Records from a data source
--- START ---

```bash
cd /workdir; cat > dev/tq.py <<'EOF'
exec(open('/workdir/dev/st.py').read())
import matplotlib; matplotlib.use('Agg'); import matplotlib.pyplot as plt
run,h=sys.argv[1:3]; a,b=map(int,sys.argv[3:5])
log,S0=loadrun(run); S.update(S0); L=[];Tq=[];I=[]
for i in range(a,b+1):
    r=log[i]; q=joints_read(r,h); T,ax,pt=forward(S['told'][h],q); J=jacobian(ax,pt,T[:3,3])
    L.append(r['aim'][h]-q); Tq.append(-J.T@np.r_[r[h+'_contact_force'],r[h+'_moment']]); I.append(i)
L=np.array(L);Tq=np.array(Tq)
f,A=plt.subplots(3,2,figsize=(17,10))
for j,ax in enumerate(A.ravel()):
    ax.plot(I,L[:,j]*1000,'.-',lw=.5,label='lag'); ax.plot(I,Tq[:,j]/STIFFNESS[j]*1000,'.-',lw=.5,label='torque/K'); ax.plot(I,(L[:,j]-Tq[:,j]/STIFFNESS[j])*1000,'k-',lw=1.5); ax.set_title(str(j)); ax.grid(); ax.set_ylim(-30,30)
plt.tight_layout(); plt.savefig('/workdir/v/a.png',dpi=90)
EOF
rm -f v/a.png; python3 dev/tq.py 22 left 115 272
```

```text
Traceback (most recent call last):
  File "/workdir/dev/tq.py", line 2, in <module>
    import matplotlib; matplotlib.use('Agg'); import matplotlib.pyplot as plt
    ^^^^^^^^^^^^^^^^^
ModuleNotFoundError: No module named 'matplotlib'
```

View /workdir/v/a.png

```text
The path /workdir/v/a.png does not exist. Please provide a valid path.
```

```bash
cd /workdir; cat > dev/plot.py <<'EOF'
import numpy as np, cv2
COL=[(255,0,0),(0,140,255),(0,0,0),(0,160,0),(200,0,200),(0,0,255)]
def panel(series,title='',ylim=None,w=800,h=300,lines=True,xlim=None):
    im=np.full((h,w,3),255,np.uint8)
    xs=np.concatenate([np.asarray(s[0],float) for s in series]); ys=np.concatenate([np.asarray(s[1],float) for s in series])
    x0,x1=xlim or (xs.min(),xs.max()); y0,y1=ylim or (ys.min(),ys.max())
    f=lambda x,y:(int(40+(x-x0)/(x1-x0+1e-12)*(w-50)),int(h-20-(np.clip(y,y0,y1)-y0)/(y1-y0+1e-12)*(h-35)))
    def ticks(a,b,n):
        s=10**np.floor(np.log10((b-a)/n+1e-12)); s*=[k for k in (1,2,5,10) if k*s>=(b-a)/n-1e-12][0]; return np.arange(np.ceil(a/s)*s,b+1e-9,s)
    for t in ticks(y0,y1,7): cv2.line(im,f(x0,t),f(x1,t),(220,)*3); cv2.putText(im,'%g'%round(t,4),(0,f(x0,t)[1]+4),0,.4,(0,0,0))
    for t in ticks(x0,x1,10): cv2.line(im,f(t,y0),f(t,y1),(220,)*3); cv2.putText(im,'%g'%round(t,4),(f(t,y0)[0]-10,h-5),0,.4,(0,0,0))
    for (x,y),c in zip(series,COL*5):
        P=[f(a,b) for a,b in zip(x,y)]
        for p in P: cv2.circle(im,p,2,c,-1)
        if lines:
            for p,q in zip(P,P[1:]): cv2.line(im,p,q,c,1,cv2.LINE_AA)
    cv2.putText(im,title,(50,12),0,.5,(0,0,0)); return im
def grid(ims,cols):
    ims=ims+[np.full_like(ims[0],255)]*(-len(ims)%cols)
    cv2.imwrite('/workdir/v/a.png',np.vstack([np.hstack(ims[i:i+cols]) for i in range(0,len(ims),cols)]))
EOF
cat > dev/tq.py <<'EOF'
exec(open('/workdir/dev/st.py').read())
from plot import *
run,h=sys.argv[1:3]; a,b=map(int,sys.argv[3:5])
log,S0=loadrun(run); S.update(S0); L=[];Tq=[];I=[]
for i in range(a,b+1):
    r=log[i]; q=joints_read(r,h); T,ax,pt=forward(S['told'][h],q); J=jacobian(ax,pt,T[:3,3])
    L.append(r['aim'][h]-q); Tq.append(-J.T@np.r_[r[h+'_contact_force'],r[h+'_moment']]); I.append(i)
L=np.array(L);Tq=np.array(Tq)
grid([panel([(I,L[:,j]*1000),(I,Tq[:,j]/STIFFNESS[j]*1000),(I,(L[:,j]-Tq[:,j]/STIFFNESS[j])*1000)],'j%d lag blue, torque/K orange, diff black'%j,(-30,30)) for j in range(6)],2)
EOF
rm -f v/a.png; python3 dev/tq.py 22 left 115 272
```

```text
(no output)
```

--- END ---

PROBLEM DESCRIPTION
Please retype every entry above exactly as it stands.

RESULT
```bash
cd /workdir; cat > dev/tq.py <<'EOF'
exec(open('/workdir/dev/st.py').read())
import matplotlib; matplotlib.use('Agg'); import matplotlib.pyplot as plt
run,h=sys.argv[1:3]; a,b=map(int,sys.argv[3:5])
log,S0=loadrun(run); S.update(S0); L=[];Tq=[];I=[]
for i in range(a,b+1):
    r=log[i]; q=joints_read(r,h); T,ax,pt=forward(S['told'][h],q); J=jacobian(ax,pt,T[:3,3])
    L.append(r['aim'][h]-q); Tq.append(-J.T@np.r_[r[h+'_contact_force'],r[h+'_moment']]); I.append(i)
L=np.array(L);Tq=np.array(Tq)
f,A=plt.subplots(3,2,figsize=(17,10))
for j,ax in enumerate(A.ravel()):
    ax.plot(I,L[:,j]*1000,'.-',lw=.5,label='lag'); ax.plot(I,Tq[:,j]/STIFFNESS[j]*1000,'.-',lw=.5,label='torque/K'); ax.plot(I,(L[:,j]-Tq[:,j]/STIFFNESS[j])*1000,'k-',lw=1.5); ax.set_title(str(j)); ax.grid(); ax.set_ylim(-30,30)
plt.tight_layout(); plt.savefig('/workdir/v/a.png',dpi=90)
EOF
rm -f v/a.png; python3 dev/tq.py 22 left 115 272
```

```text
Traceback (most recent call last):
  File "/workdir/dev/tq.py", line 2, in <module>
    import matplotlib; matplotlib.use('Agg'); import matplotlib.pyplot as plt
    ^^^^^^^^^^^^^^^^^
ModuleNotFoundError: No module named 'matplotlib'
```

View /workdir/v/a.png

```text
The path /workdir/v/a.png does not exist. Please provide a valid path.
```

```bash
cd /workdir; cat > dev/plot.py <<'EOF'
import numpy as np, cv2
COL=[(255,0,0),(0,140,255),(0,0,0),(0,160,0),(200,0,200),(0,0,255)]
def panel(series,title='',ylim=None,w=800,h=300,lines=True,xlim=None):
    im=np.full((h,w,3),255,np.uint8)
    xs=np.concatenate([np.asarray(s[0],float) for s in series]); ys=np.concatenate([np.asarray(s[1],float) for s in series])
    x0,x1=xlim or (xs.min(),xs.max()); y0,y1=ylim or (ys.min(),ys.max())
    f=lambda x,y:(int(40+(x-x0)/(x1-x0+1e-12)*(w-50)),int(h-20-(np.clip(y,y0,y1)-y0)/(y1-y0+1e-12)*(h-35)))
    def ticks(a,b,n):
        s=10**np.floor(np.log10((b-a)/n+1e-12)); s*=[k for k in (1,2,5,10) if k*s>=(b-a)/n-1e-12][0]; return np.arange(np.ceil(a/s)*s,b+1e-9,s)
    for t in ticks(y0,y1,7): cv2.line(im,f(x0,t),f(x1,t),(220,)*3); cv2.putText(im,'%g'%round(t,4),(0,f(x0,t)[1]+4),0,.4,(0,0,0))
    for t in ticks(x0,x1,10): cv2.line(im,f(t,y0),f(t,y1),(220,)*3); cv2.putText(im,'%g'%round(t,4),(f(t,y0)[0]-10,h-5),0,.4,(0,0,0))
    for (x,y),c in zip(series,COL*5):
        P=[f(a,b) for a,b in zip(x,y)]
        for p in P: cv2.circle(im,p,2,c,-1)
        if lines:
            for p,q in zip(P,P[1:]): cv2.line(im,p,q,c,1,cv2.LINE_AA)
    cv2.putText(im,title,(50,12),0,.5,(0,0,0)); return im
def grid(ims,cols):
    ims=ims+[np.full_like(ims[0],255)]*(-len(ims)%cols)
    cv2.imwrite('/workdir/v/a.png',np.vstack([np.hstack(ims[i:i+cols]) for i in range(0,len(ims),cols)]))
EOF
cat > dev/tq.py <<'EOF'
exec(open('/workdir/dev/st.py').read())
from plot import *
run,h=sys.argv[1:3]; a,b=map(int,sys.argv[3:5])
log,S0=loadrun(run); S.update(S0); L=[];Tq=[];I=[]
for i in range(a,b+1):
    r=log[i]; q=joints_read(r,h); T,ax,pt=forward(S['told'][h],q); J=jacobian(ax,pt,T[:3,3])
    L.append(r['aim'][h]-q); Tq.append(-J.T@np.r_[r[h+'_contact_force'],r[h+'_moment']]); I.append(i)
L=np.array(L);Tq=np.array(Tq)
grid([panel([(I,L[:,j]*1000),(I,Tq[:,j]/STIFFNESS[j]*1000),(I,(L[:,j]-Tq[:,j]/STIFFNESS[j])*1000)],'j%d lag blue, torque/K orange, diff black'%j,(-30,30)) for j in range(6)],2)
EOF
rm -f v/a.png; python3 dev/tq.py 22 left 115 272
```

```text
(no output)
```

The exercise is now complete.